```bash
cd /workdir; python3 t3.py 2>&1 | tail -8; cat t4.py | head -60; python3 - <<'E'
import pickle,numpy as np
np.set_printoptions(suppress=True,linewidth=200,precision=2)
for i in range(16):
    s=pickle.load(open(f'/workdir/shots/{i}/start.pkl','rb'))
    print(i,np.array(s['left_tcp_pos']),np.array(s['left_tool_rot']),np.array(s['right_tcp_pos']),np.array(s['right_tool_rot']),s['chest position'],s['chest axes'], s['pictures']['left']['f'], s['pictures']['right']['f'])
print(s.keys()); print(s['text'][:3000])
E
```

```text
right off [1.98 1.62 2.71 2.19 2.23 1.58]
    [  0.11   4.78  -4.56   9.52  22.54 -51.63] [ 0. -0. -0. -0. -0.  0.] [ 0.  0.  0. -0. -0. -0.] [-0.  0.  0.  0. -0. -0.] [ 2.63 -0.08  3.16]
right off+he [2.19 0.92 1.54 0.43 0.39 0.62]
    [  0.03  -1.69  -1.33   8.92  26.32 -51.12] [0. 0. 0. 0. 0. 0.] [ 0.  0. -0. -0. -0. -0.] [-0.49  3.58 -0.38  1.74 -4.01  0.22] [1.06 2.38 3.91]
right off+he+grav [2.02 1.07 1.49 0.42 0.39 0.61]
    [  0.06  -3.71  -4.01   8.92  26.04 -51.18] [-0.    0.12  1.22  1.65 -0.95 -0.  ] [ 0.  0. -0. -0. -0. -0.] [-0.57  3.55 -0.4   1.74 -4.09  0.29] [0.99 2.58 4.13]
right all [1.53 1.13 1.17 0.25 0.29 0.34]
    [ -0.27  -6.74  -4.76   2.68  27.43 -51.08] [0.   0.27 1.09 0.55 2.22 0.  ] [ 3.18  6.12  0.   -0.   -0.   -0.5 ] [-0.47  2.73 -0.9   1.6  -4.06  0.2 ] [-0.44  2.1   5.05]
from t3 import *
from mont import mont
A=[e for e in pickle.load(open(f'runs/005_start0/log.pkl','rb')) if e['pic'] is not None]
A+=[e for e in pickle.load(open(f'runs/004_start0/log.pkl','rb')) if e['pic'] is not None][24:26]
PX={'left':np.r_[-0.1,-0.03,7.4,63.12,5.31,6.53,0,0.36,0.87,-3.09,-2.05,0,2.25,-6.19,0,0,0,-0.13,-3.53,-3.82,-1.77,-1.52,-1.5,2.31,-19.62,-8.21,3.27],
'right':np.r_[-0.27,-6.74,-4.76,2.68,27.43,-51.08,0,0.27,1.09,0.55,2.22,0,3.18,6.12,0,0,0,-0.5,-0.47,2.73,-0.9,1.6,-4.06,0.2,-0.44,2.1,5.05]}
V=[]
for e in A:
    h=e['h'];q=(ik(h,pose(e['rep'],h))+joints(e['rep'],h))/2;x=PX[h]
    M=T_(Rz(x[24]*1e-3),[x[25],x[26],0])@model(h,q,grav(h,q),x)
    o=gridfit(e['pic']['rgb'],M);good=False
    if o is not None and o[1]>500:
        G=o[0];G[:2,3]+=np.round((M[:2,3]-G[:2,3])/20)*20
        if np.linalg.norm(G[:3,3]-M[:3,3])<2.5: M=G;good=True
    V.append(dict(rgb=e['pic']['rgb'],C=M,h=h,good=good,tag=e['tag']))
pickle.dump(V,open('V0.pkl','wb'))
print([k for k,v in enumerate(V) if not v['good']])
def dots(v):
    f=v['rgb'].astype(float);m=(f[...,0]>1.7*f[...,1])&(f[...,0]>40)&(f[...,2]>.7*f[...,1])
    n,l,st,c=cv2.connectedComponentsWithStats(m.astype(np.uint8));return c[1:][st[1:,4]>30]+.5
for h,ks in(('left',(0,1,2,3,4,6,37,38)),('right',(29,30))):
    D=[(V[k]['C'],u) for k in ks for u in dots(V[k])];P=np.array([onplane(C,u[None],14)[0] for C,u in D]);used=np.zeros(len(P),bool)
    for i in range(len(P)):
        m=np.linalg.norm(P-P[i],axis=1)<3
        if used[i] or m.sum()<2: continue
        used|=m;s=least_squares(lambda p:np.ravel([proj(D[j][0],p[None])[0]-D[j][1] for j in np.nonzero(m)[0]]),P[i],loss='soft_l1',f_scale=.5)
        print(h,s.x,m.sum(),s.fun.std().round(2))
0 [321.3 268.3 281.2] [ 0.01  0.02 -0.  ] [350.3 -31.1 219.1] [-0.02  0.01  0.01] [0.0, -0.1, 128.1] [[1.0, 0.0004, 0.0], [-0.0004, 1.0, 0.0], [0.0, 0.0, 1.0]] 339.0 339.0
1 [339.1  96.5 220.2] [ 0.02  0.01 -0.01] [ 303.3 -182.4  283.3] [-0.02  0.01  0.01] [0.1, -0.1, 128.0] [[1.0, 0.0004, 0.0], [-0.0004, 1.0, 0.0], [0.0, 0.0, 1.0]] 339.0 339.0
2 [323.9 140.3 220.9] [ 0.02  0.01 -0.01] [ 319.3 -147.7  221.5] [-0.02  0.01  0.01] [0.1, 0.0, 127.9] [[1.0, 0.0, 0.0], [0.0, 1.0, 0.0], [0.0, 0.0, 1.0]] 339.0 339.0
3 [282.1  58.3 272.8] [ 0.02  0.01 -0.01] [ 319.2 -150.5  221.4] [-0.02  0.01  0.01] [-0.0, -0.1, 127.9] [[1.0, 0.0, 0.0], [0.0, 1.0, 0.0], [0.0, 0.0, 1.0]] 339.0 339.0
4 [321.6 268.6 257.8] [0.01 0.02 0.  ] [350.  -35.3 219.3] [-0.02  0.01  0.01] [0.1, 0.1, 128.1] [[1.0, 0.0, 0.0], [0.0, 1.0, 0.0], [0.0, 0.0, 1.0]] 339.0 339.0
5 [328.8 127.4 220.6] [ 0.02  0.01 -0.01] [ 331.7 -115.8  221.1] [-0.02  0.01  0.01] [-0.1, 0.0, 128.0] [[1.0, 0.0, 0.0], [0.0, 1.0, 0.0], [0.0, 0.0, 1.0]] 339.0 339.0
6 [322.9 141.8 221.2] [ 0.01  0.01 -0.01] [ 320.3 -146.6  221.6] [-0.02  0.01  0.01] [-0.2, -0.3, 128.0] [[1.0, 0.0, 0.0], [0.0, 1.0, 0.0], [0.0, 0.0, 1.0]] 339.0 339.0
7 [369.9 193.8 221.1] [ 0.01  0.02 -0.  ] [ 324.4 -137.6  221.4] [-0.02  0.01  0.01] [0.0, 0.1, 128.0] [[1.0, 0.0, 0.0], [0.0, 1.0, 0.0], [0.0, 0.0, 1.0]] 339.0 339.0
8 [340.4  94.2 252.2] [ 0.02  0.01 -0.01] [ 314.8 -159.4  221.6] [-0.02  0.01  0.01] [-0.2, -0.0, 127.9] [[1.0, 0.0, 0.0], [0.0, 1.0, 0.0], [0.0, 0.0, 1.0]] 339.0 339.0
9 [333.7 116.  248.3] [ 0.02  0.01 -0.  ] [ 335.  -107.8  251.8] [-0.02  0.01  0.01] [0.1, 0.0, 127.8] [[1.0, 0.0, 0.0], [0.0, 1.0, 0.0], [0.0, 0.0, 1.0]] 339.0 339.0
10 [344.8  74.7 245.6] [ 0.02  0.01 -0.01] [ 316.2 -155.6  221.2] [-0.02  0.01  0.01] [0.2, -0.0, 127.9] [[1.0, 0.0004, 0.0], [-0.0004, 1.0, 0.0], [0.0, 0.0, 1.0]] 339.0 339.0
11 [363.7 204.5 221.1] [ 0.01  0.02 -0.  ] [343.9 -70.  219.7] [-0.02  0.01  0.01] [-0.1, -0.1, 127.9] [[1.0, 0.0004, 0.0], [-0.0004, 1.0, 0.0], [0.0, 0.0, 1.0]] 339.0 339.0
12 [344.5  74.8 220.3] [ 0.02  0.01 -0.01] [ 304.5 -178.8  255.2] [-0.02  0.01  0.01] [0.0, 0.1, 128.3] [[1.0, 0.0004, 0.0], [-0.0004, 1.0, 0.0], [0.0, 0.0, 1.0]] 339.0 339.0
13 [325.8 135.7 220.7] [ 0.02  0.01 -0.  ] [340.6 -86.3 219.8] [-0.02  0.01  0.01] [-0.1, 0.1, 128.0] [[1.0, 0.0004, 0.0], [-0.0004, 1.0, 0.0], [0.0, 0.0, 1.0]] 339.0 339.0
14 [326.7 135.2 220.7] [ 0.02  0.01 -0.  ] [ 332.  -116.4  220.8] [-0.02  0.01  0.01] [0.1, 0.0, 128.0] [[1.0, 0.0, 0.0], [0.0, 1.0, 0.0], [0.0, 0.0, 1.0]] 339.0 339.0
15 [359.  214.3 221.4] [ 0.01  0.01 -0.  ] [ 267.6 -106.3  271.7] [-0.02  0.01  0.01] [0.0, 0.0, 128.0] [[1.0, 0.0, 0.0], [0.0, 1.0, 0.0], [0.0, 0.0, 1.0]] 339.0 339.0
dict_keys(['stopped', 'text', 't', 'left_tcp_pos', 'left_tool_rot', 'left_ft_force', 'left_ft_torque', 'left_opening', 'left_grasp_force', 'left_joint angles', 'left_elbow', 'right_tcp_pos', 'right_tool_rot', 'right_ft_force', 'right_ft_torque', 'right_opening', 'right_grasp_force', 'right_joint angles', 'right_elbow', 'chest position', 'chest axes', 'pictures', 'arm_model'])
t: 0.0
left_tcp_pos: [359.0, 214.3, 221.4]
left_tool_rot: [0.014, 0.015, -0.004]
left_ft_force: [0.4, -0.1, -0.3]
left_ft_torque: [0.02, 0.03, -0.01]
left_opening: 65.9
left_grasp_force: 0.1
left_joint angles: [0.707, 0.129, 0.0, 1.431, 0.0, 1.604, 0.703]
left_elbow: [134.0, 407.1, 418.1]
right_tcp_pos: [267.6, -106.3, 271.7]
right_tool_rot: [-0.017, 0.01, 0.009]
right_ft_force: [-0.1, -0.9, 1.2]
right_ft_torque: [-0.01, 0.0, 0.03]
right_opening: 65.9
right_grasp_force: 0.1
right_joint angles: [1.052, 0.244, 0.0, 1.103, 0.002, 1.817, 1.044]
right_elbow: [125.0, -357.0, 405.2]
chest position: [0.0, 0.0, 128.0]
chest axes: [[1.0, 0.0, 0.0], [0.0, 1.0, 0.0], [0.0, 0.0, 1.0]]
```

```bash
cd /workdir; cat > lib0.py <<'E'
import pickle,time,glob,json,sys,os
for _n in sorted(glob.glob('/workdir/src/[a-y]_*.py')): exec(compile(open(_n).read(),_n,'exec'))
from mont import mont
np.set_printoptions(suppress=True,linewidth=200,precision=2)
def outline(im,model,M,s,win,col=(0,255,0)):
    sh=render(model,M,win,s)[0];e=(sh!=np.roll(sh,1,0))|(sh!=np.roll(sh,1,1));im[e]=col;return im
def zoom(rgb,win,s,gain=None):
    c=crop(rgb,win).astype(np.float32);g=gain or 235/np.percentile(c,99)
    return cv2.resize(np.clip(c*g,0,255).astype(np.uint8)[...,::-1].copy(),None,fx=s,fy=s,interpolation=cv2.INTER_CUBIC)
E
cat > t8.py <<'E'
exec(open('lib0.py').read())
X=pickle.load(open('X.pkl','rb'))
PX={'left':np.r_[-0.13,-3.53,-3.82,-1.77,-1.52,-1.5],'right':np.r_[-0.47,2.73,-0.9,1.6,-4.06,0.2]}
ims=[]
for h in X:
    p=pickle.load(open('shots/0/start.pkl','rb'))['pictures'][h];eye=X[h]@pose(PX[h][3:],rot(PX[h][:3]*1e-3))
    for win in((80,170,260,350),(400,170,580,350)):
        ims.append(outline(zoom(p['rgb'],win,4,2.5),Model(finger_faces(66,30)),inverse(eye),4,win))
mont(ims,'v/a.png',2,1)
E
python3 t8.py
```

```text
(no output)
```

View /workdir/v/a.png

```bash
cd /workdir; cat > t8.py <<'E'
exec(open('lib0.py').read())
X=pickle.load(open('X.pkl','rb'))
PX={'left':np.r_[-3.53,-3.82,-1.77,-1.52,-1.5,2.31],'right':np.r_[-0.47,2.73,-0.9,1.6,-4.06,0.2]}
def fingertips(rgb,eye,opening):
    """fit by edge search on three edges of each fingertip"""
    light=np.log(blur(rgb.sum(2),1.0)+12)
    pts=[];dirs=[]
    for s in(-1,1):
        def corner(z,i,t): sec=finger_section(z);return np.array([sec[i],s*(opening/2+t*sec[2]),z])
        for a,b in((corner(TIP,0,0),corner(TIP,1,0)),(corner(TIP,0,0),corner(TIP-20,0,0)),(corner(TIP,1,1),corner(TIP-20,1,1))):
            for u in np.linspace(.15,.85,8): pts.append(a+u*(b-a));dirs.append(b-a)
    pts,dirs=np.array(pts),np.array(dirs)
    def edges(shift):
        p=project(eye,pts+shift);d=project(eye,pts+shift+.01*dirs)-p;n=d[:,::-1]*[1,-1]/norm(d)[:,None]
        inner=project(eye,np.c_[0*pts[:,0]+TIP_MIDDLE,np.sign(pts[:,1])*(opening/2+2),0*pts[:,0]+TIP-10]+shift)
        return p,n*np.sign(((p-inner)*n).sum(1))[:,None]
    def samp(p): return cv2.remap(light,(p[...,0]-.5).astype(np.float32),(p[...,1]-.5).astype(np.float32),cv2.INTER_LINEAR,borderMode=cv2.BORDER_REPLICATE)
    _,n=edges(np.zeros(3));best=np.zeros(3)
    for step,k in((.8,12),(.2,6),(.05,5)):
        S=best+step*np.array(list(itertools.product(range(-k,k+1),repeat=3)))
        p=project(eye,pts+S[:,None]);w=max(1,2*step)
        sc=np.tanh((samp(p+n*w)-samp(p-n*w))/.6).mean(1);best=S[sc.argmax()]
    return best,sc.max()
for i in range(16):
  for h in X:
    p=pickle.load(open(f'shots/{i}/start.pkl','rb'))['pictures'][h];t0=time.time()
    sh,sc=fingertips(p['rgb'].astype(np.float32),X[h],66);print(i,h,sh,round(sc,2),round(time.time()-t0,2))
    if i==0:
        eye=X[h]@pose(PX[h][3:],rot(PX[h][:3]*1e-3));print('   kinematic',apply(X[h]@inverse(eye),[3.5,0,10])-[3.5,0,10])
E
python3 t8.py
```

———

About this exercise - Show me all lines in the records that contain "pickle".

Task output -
import pickle,numpy as np
    s=pickle.load(open(f'/workdir/shots/{i}/start.pkl','rb'))
A=[e for e in pickle.load(open(f'runs/005_start0/log.pkl','rb')) if e['pic'] is not None]
A+=[e for e in pickle.load(open(f'runs/004_start0/log.pkl','rb')) if e['pic'] is not None][24:26]
pickle.dump(V,open('V0.pkl','wb'))
import pickle,time,glob,json,sys,os
X=pickle.load(open('X.pkl','rb'))
    p=pickle.load(open('shots/0/start.pkl','rb'))['pictures'][h];eye=X[h]@pose(PX[h][3:],rot(PX[h][:3]*1e-3))
X=pickle.load(open('X.pkl','rb'))
    p=pickle.load(open(f'shots/{i}/start.pkl','rb'))['pictures'][h];t0=time.time()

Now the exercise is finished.